Вернувшись в город, я на всякий случай прошелся по крепостной стене, вдруг да замечу что-то свежим глазом, однако мои воинственные лорды бдят, солдаты на месте, будто приступ будет уже сегодня, на стенах запасены груды камней… хотя они там и были, просто город захвачен не только стремительно, но и красиво, такой изящный маневр войдет во все летописи.
Бобик и Зайчик ждут внизу, я спустился, потрепал одного по холке, потом другого, но Бобик ревниво отпихивал копытное, стараясь всю ласку захапать себе.
Альбрехт уже в седле, у него нет назойливой собаки, что постоянно клянется в любви и преданности, но и в ответ жаждет получить заверения, что ее любят, пусть даже просто за толстую морду.
Народ проскакивает в сторонке все еще пугливо, торопливо и чересчур низко кланяется, только совсем мальчишка лет пяти подбежал и с откровенным любопытством уставился на всех троих: огромную черную собаку, могучего коня и меня, тоже огромного и необычного.
Я погладил его по голове.
— Вот, граф, как раз существо, объясняющее, почему Господь все еще не разрушил нашу землю окончательно.
Мальчишка подпрыгнул, как Бобик, и помчался к группе друзей в сторонке, на бегу взбрыкивая, как молодой козленок.
Альбрехт задумчиво посмотрел вслед.
— Полагаете, Господь все еще надеется?
— А кто знает, — ответил я, — кем станет это ребенок? И все остальные, что бросают в нас из-за заборов гнилыми яблоками?.. Вдруг да что-то путное?
Он сказал с сомнением:
— Где вы зимой видели яблоки?
— Это я так, из вежливости. Бросают совсем не яблоками.
Он покачал головой.
— Где-то слышал, хоть и не совсем поверил, что Господь все вроде бы знает наперед. Или догадывается.
— Все, — согласился я, — в сотворенном им мире… кроме поступков человека. Ибо он сам дал ему свободу воли. Потому мы весьма непредсказуемы.
Альбрехт сказал ехидно:
— Этой свободой человек и воспользовался сразу же, сожрав запретный плод.

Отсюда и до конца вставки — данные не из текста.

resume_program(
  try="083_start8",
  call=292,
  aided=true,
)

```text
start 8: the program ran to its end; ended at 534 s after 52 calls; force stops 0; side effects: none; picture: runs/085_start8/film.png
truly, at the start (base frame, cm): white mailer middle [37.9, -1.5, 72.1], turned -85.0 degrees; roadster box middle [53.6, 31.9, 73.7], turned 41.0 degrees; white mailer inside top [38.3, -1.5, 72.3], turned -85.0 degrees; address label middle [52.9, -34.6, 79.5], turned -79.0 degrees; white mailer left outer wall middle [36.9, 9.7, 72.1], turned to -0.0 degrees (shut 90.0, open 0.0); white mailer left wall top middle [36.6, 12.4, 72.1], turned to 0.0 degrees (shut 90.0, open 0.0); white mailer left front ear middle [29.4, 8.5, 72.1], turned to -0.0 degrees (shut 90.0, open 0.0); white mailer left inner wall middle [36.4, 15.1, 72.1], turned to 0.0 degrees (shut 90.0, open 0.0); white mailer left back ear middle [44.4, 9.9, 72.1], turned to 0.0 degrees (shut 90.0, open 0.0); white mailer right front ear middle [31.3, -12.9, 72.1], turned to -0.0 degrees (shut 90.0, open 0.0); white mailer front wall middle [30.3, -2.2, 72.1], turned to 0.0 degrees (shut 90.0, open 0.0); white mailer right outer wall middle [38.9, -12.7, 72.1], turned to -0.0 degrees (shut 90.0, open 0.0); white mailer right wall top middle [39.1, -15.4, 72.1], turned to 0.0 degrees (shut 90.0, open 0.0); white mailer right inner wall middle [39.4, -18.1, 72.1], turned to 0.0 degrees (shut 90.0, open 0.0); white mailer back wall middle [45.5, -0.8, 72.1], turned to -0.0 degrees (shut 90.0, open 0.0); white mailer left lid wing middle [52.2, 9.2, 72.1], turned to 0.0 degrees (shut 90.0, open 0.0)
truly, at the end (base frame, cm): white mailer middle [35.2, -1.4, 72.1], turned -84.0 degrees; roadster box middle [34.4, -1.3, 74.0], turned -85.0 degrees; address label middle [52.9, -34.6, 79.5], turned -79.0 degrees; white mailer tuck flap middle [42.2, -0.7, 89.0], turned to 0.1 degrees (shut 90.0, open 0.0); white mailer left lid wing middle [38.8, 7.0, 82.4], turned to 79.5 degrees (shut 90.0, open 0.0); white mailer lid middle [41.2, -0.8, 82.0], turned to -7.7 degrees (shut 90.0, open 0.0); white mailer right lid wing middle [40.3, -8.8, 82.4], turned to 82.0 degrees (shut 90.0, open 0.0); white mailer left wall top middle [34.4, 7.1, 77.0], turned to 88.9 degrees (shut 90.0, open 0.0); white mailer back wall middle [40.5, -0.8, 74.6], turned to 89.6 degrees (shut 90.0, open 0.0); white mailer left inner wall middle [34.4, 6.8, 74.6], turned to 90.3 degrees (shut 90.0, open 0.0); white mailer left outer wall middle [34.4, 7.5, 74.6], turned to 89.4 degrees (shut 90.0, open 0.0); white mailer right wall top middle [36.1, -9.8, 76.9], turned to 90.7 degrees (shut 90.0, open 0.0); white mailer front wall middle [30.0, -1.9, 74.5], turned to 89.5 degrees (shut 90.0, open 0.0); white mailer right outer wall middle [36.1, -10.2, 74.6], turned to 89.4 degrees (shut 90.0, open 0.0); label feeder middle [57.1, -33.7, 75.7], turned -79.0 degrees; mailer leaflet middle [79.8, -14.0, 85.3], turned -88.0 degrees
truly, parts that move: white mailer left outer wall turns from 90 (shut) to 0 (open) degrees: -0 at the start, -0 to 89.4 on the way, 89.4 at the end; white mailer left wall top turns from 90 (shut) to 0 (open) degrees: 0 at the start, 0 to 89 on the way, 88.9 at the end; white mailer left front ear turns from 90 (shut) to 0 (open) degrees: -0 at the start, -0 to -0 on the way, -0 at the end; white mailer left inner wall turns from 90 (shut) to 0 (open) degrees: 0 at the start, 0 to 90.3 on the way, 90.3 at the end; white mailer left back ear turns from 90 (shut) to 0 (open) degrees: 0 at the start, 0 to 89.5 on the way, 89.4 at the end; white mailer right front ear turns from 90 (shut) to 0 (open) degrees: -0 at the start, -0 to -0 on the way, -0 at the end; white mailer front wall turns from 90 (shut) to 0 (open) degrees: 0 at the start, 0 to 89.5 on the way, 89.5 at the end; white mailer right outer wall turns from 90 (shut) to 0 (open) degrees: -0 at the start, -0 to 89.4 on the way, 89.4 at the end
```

— Зато с того дня, — напомнил я, — он по всей земле сажает сады, стараясь превратить ее в рай… Ладно, возвращаемся. Нет-нет, не на пир…
Он вздохнул.
— Нет на вас Растера!
— И раньше весны вряд ли будет, — сказал я. — Так что поработаем на счастливое будущее, сэр Альбрехт!
Он пробормотал:
— С вами не соскучишься. Такие у вас шуточки, как только с коня не упал.
Вернувшись во дворец, я прошел в кабинет и с раздражением смахнул со стола карликовую карту Санкранта, взамен разложил гигантскую, на всю столешницу, с изображением всего известного картографам континента, исправленную и дополненную лично мною, моим высочеством, что скрупулезно и старательно исправлял масштабы и наносил новые города и веси, высмотренные с высоты.